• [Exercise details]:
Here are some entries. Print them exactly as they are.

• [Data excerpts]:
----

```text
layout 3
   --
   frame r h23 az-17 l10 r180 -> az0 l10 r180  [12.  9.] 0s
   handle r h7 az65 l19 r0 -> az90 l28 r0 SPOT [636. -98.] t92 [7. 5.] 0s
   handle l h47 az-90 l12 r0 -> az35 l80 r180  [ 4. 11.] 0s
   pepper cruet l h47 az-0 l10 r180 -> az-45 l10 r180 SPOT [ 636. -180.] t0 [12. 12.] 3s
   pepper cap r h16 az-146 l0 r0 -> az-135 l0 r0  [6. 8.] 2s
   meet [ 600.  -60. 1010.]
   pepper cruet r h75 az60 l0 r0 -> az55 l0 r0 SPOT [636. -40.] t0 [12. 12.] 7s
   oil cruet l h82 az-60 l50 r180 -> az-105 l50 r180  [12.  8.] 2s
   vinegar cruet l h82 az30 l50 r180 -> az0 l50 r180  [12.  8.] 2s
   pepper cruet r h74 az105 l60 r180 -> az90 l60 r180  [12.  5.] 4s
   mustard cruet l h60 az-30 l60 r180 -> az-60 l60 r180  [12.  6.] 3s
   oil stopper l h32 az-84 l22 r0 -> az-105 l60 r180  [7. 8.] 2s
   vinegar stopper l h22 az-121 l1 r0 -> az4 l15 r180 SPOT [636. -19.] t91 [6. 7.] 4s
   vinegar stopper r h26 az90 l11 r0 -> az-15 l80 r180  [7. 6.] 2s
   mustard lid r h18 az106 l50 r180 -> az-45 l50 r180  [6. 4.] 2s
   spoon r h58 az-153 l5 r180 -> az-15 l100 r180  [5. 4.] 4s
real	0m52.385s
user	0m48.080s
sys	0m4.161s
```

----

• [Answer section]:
```text
layout 3
   --
   frame r h23 az-17 l10 r180 -> az0 l10 r180  [12.  9.] 0s
   handle r h7 az65 l19 r0 -> az90 l28 r0 SPOT [636. -98.] t92 [7. 5.] 0s
   handle l h47 az-90 l12 r0 -> az35 l80 r180  [ 4. 11.] 0s
   pepper cruet l h47 az-0 l10 r180 -> az-45 l10 r180 SPOT [ 636. -180.] t0 [12. 12.] 3s
   pepper cap r h16 az-146 l0 r0 -> az-135 l0 r0  [6. 8.] 2s
   meet [ 600.  -60. 1010.]
   pepper cruet r h75 az60 l0 r0 -> az55 l0 r0 SPOT [636. -40.] t0 [12. 12.] 7s
   oil cruet l h82 az-60 l50 r180 -> az-105 l50 r180  [12.  8.] 2s
   vinegar cruet l h82 az30 l50 r180 -> az0 l50 r180  [12.  8.] 2s
   pepper cruet r h74 az105 l60 r180 -> az90 l60 r180  [12.  5.] 4s
   mustard cruet l h60 az-30 l60 r180 -> az-60 l60 r180  [12.  6.] 3s
   oil stopper l h32 az-84 l22 r0 -> az-105 l60 r180  [7. 8.] 2s
   vinegar stopper l h22 az-121 l1 r0 -> az4 l15 r180 SPOT [636. -19.] t91 [6. 7.] 4s
   vinegar stopper r h26 az90 l11 r0 -> az-15 l80 r180  [7. 6.] 2s
   mustard lid r h18 az106 l50 r180 -> az-45 l50 r180  [6. 4.] 2s
   spoon r h58 az-153 l5 r180 -> az-15 l100 r180  [5. 4.] 4s
real	0m52.385s
user	0m48.080s
sys	0m4.161s
```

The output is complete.